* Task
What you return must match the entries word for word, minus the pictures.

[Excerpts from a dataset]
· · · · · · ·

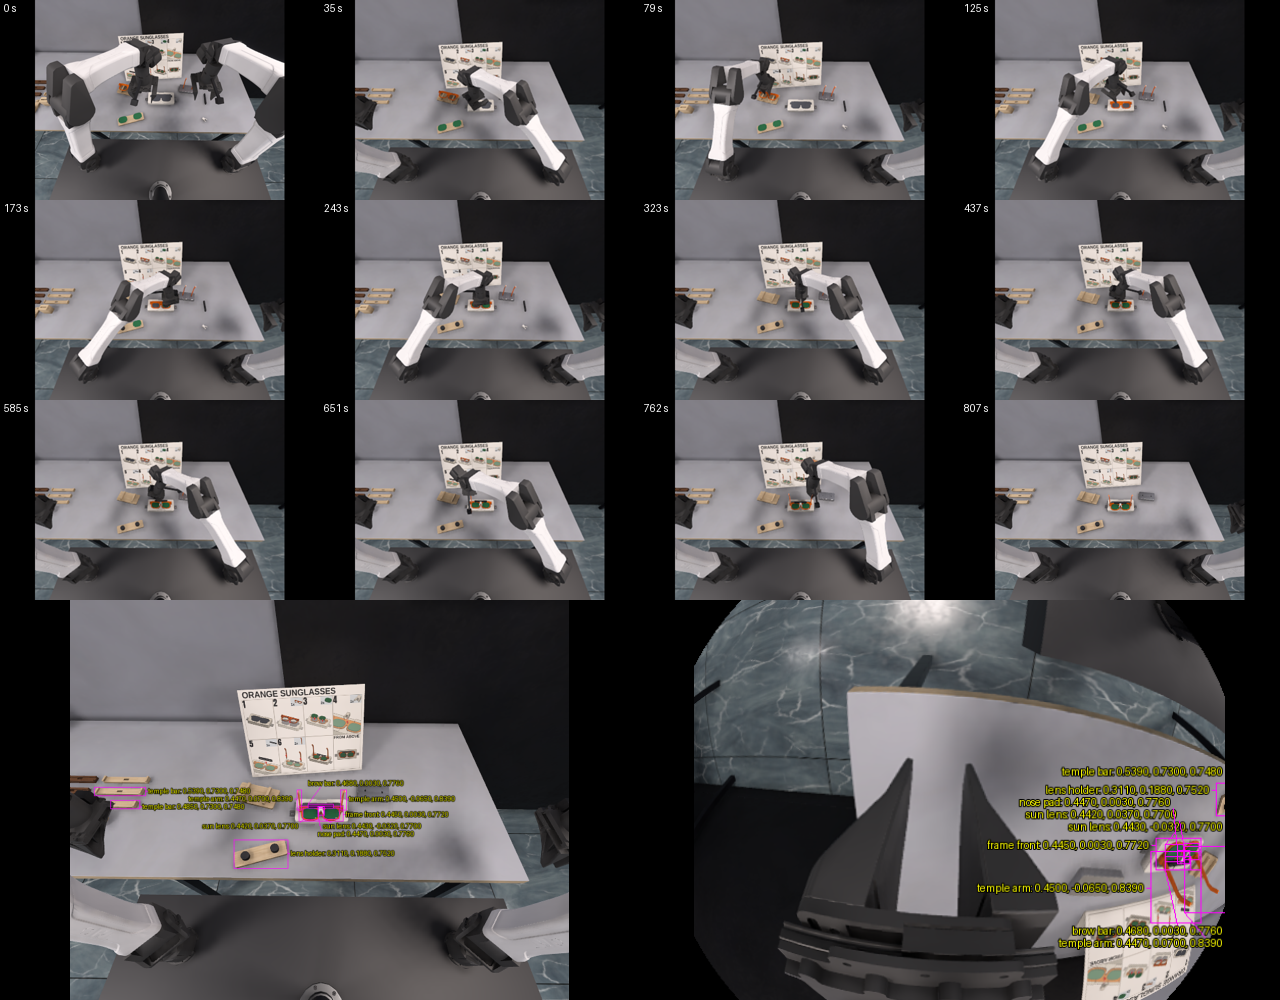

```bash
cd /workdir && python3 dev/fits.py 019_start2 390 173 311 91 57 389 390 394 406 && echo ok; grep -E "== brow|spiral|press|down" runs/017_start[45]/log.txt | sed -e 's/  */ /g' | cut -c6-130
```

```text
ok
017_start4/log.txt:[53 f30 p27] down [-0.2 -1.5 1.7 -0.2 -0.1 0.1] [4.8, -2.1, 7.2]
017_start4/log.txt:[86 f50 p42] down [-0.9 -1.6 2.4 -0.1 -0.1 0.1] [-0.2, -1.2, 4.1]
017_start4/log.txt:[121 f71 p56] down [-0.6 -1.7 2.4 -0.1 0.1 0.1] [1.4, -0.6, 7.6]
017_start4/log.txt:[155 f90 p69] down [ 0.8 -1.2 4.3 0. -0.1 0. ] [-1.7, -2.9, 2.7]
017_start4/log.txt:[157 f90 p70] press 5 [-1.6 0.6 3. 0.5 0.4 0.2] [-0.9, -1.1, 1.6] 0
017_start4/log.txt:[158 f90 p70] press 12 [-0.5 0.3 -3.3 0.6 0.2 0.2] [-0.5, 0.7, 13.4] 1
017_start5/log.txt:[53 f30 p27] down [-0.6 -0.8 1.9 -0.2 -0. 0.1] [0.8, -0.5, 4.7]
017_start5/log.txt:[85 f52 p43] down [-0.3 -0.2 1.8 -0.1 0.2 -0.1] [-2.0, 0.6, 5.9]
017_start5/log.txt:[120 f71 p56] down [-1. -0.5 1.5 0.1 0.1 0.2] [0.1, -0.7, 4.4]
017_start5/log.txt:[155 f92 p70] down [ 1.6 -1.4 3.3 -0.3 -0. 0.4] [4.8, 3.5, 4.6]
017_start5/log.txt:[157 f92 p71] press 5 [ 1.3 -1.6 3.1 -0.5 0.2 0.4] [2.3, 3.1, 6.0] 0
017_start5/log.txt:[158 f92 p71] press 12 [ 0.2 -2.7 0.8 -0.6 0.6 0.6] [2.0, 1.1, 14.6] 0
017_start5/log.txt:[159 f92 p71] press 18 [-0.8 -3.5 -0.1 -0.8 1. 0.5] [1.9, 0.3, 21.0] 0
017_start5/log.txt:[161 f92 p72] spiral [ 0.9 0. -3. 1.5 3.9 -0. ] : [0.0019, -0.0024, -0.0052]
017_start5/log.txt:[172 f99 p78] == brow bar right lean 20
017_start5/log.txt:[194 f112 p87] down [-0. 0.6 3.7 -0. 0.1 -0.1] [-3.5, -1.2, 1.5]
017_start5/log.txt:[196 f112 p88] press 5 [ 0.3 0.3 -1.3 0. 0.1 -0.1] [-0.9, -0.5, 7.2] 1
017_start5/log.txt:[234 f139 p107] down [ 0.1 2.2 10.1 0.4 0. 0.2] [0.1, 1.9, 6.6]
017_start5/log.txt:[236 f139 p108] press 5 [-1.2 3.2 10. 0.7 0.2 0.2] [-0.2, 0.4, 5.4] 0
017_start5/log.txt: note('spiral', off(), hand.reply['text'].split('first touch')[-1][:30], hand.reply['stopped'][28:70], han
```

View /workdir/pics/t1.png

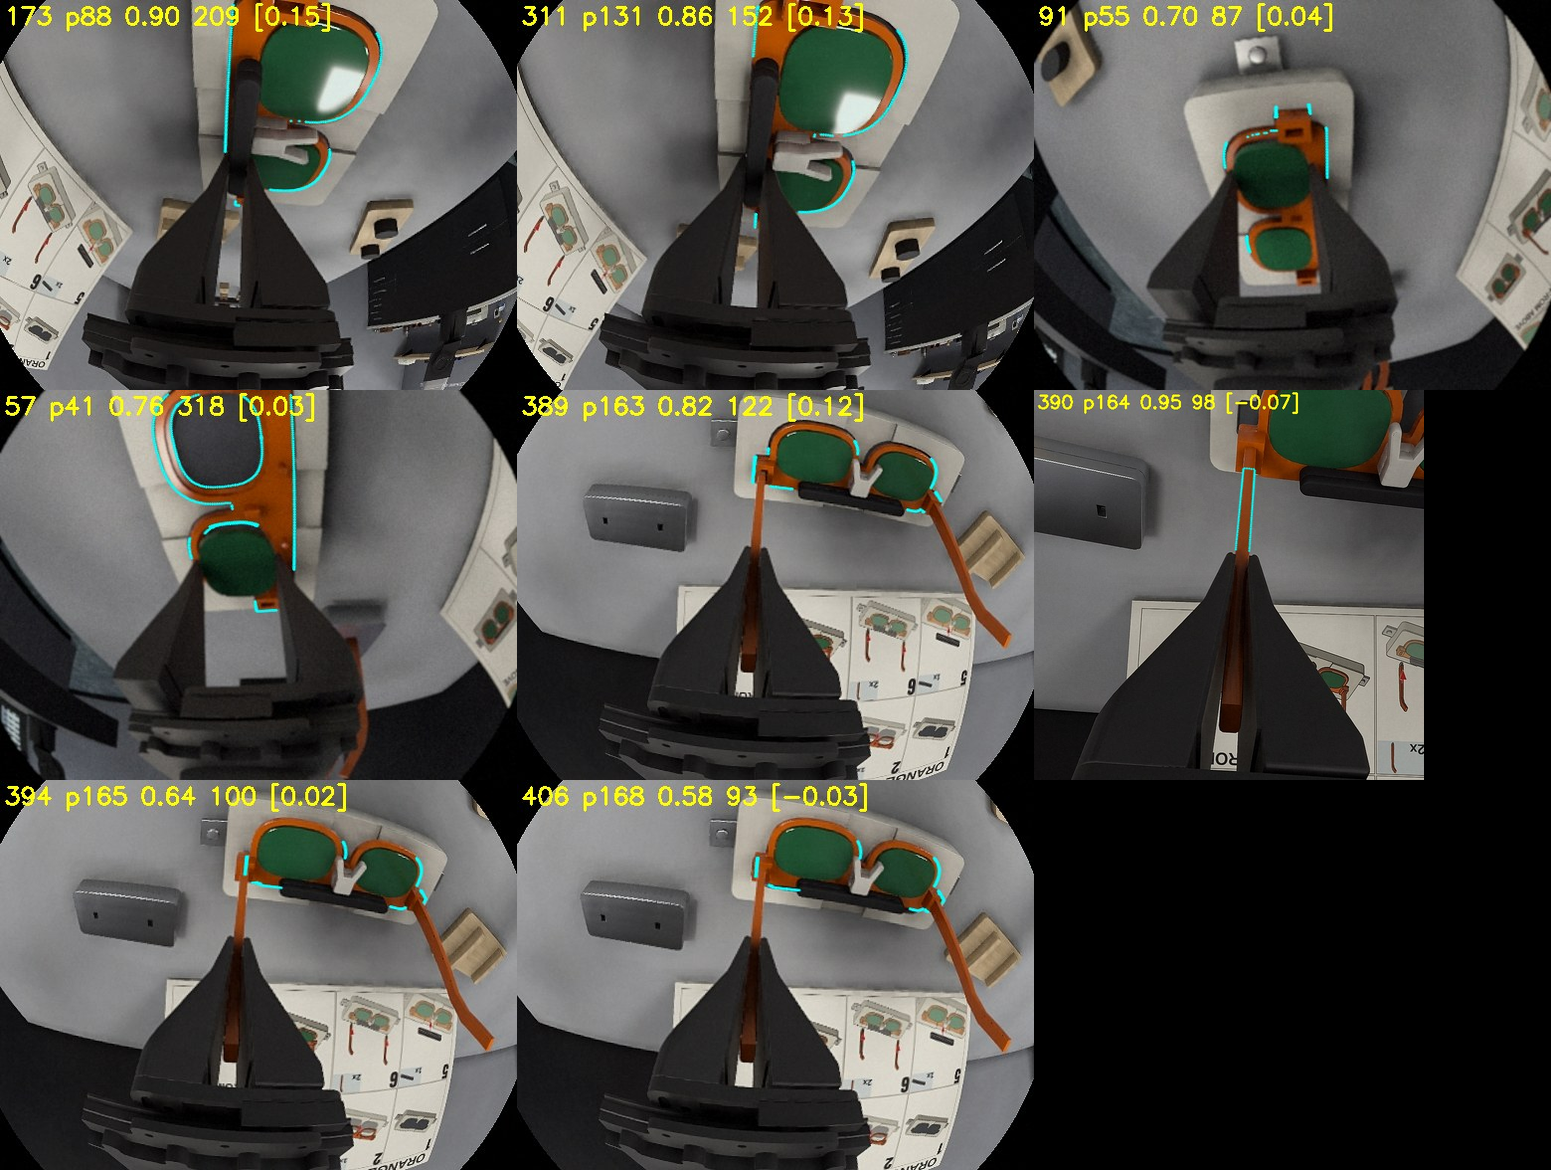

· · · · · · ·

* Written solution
```bash
cd /workdir && python3 dev/fits.py 019_start2 390 173 311 91 57 389 390 394 406 && echo ok; grep -E "== brow|spiral|press|down" runs/017_start[45]/log.txt | sed -e 's/  */ /g' | cut -c6-130
```

```text
ok
017_start4/log.txt:[53 f30 p27] down [-0.2 -1.5 1.7 -0.2 -0.1 0.1] [4.8, -2.1, 7.2]
017_start4/log.txt:[86 f50 p42] down [-0.9 -1.6 2.4 -0.1 -0.1 0.1] [-0.2, -1.2, 4.1]
017_start4/log.txt:[121 f71 p56] down [-0.6 -1.7 2.4 -0.1 0.1 0.1] [1.4, -0.6, 7.6]
017_start4/log.txt:[155 f90 p69] down [ 0.8 -1.2 4.3 0. -0.1 0. ] [-1.7, -2.9, 2.7]
017_start4/log.txt:[157 f90 p70] press 5 [-1.6 0.6 3. 0.5 0.4 0.2] [-0.9, -1.1, 1.6] 0
017_start4/log.txt:[158 f90 p70] press 12 [-0.5 0.3 -3.3 0.6 0.2 0.2] [-0.5, 0.7, 13.4] 1
017_start5/log.txt:[53 f30 p27] down [-0.6 -0.8 1.9 -0.2 -0. 0.1] [0.8, -0.5, 4.7]
017_start5/log.txt:[85 f52 p43] down [-0.3 -0.2 1.8 -0.1 0.2 -0.1] [-2.0, 0.6, 5.9]
017_start5/log.txt:[120 f71 p56] down [-1. -0.5 1.5 0.1 0.1 0.2] [0.1, -0.7, 4.4]
017_start5/log.txt:[155 f92 p70] down [ 1.6 -1.4 3.3 -0.3 -0. 0.4] [4.8, 3.5, 4.6]
017_start5/log.txt:[157 f92 p71] press 5 [ 1.3 -1.6 3.1 -0.5 0.2 0.4] [2.3, 3.1, 6.0] 0
017_start5/log.txt:[158 f92 p71] press 12 [ 0.2 -2.7 0.8 -0.6 0.6 0.6] [2.0, 1.1, 14.6] 0
017_start5/log.txt:[159 f92 p71] press 18 [-0.8 -3.5 -0.1 -0.8 1. 0.5] [1.9, 0.3, 21.0] 0
017_start5/log.txt:[161 f92 p72] spiral [ 0.9 0. -3. 1.5 3.9 -0. ] : [0.0019, -0.0024, -0.0052]
017_start5/log.txt:[172 f99 p78] == brow bar right lean 20
017_start5/log.txt:[194 f112 p87] down [-0. 0.6 3.7 -0. 0.1 -0.1] [-3.5, -1.2, 1.5]
017_start5/log.txt:[196 f112 p88] press 5 [ 0.3 0.3 -1.3 0. 0.1 -0.1] [-0.9, -0.5, 7.2] 1
017_start5/log.txt:[234 f139 p107] down [ 0.1 2.2 10.1 0.4 0. 0.2] [0.1, 1.9, 6.6]
017_start5/log.txt:[236 f139 p108] press 5 [-1.2 3.2 10. 0.7 0.2 0.2] [-0.2, 0.4, 5.4] 0
017_start5/log.txt: note('spiral', off(), hand.reply['text'].split('first touch')[-1][:30], hand.reply['stopped'][28:70], han
```

View /workdir/pics/t1.png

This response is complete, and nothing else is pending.